Klik op onderstaande link voor de uitleg/theorie. Lees deze goed door en bekijk daarna het filmpje onder de link. Maak aantekeningen in je theorieschrift.

Bezittelijk voornaamwoord

Bezittelijk voornaamwoord

Extra theorie.

 

Wat is een bezittelijk voornaamwoord?

Het woord zegt het al; het geeft een bezit aan.


mijn knikkers
Het bezittelijk voornaamwoord staat bijna altijd voor een *zelfstandig naamwoord. Het zelfstandig naamwoord is dan van iemand.

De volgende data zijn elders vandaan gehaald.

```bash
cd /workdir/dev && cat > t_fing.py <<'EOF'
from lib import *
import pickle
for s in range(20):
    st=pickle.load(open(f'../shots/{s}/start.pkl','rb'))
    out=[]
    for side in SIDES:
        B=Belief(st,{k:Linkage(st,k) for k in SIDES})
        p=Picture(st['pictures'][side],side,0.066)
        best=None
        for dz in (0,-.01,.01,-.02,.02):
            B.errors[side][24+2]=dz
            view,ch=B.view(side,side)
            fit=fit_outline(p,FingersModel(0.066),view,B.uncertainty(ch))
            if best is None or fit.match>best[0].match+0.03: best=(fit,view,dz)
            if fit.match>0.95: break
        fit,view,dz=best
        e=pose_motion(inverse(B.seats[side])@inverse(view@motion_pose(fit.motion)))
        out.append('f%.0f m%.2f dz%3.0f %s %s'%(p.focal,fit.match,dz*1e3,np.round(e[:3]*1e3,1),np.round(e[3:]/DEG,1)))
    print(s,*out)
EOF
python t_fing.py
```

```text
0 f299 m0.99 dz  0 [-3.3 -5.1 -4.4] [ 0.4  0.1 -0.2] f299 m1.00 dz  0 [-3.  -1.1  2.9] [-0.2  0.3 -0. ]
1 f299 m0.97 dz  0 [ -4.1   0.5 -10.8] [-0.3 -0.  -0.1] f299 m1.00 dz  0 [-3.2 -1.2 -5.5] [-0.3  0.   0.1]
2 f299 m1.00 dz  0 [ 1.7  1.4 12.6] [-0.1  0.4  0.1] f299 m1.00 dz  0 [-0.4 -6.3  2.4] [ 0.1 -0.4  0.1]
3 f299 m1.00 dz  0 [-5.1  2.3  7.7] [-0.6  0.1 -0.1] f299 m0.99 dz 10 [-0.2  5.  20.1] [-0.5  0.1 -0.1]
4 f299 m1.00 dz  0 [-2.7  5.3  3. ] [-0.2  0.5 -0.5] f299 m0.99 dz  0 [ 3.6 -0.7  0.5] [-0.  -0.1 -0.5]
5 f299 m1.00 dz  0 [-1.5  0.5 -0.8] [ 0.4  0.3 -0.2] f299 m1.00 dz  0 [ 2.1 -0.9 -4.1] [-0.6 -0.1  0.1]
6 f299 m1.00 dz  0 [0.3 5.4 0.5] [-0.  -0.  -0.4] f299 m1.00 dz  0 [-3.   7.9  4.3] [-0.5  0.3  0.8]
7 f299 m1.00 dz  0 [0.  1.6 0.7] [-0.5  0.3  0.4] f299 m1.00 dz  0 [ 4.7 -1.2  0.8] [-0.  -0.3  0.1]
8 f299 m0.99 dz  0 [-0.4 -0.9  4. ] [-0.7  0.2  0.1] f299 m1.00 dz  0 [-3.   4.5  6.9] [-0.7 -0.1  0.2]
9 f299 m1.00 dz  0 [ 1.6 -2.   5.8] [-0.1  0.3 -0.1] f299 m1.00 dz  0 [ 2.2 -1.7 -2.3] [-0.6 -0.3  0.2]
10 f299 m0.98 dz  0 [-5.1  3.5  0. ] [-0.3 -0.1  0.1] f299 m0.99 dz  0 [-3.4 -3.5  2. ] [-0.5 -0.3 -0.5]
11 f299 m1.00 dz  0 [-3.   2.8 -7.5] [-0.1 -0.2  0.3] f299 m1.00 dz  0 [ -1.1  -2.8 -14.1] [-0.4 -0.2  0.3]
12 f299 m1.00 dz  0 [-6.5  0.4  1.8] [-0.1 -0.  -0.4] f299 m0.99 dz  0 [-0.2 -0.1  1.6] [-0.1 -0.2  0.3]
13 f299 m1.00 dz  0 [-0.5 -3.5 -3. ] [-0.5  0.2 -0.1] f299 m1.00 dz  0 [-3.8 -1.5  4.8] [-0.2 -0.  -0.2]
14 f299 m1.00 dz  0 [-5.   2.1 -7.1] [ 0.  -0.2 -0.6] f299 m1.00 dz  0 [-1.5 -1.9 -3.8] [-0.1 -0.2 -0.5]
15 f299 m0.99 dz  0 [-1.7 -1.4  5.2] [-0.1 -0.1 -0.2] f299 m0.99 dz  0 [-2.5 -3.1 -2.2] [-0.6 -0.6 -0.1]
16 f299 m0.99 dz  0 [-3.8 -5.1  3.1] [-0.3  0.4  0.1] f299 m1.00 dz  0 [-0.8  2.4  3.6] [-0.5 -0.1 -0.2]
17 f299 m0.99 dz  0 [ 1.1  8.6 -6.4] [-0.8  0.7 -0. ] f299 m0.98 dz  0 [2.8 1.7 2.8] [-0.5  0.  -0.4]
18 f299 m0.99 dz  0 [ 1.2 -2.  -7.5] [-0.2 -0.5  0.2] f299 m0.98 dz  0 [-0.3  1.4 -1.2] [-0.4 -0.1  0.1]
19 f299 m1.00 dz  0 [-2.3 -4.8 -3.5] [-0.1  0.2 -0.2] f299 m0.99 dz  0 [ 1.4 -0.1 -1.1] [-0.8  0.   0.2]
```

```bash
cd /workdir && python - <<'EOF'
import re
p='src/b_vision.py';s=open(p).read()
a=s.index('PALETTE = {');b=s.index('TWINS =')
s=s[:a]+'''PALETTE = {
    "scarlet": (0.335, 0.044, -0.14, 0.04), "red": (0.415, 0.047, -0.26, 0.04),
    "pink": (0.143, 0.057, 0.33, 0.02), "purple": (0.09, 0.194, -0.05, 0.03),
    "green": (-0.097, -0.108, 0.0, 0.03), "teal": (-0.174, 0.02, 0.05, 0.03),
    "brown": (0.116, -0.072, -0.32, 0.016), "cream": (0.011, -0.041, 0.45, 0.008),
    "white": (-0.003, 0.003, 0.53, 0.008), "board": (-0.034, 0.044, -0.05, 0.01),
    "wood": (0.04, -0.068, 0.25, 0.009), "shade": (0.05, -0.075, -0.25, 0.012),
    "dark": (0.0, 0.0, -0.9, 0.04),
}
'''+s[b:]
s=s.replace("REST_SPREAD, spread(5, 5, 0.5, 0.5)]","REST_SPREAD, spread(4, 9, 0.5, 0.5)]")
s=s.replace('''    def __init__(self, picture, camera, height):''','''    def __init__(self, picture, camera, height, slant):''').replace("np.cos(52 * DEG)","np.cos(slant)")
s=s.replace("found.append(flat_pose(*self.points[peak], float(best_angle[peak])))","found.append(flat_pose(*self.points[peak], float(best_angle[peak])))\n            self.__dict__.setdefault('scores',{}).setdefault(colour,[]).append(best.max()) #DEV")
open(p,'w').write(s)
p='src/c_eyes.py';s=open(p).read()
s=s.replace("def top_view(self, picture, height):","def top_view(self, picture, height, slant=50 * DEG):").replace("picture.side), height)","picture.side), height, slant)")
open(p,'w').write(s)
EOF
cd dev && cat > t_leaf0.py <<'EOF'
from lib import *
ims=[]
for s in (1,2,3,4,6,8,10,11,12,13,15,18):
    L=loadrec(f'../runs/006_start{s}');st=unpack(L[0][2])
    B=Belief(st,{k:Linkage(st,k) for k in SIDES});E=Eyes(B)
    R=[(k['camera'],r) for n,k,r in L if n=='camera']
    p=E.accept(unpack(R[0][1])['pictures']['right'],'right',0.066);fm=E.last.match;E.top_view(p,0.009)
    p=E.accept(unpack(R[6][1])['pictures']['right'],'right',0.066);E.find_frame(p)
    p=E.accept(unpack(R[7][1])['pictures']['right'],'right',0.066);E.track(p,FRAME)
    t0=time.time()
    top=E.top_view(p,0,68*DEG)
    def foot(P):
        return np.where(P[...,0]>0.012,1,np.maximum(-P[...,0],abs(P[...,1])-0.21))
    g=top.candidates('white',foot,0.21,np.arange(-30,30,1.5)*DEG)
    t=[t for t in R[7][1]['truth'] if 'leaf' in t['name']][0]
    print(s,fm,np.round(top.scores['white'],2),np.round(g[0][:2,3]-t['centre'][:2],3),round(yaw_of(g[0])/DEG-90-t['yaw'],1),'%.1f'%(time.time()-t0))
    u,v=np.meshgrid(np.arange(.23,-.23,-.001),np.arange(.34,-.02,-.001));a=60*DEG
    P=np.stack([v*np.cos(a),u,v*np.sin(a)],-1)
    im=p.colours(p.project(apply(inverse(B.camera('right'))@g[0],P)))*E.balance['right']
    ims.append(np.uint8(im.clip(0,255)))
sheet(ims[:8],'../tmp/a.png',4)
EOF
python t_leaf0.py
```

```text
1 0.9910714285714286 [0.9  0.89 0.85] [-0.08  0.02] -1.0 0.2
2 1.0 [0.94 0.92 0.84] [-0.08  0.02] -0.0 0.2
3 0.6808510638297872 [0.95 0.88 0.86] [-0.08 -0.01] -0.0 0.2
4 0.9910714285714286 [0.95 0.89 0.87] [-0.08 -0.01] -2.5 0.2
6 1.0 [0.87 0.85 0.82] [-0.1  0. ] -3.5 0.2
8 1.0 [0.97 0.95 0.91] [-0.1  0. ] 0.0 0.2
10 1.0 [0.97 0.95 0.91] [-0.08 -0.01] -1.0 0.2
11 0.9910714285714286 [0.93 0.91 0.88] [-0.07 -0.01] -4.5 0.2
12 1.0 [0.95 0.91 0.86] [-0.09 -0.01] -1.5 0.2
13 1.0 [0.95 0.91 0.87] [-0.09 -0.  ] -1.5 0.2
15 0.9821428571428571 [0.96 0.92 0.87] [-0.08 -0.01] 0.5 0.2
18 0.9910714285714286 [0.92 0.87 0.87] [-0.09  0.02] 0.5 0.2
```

Bezittelijke voornaamwoorden zijn onder andere:

Bezittelijke voornaamwoorden

m'n, mijn, mijne, je, jouw, jouwe, uw, uwe, z'n, d'r, zijn, zijne, haar, hare, ons, onze, jullie, hun of hunne

Van wie is het?

 

mijn appel
jouw auto
zijn idee
onze vakantie
hun werkstuk

Die appel is van mij.
Die auto is van jou.
Het idee is van hem.
De vakantie is van jullie.
Het werkstuk is van hun.

Bezittelijke voornaamwoorden kun je eigenlijk nooit vervangen door de namen van personen!
Soms lijkt dat wel zo, maar dan ben je aan het vals spelen.

Linda's feestje?

Ga je ook naar haar feestje?

Gaat Rosa ook naar Linda’s feestje?

Het feestje is van Linda.

Het feestje is van haar.

haar is in deze zin een bezittelijk voornaamwoord. In deze zin zijn we aan het vals spelen.
haar wordt hier wel vervangen door een naam, in dit geval Linda’s.
Maar je wordt gedwongen om er een 's aan toe te voegen.

je is in deze zin een **persoonlijk voornaamwoord.
Je kunt je vervangen door een naam, in dit geval Rosa.

Let op!
Neem de term bezit niet altijd te letterlijk: Het is jouw vakantie.
Jouw is hier wel een bezittelijk voornaamwoord, ook al is vakantie niet echt een bezit.



* zelfstandig naamwoord:
Je kunt de, het of een voor het woord zetten: de auto, een jongen, het kettinkje.

** persoonlijk voornaamwoord:
Het verwijst naar een persoon of een groep personen, zonder ze bij naam te noemen.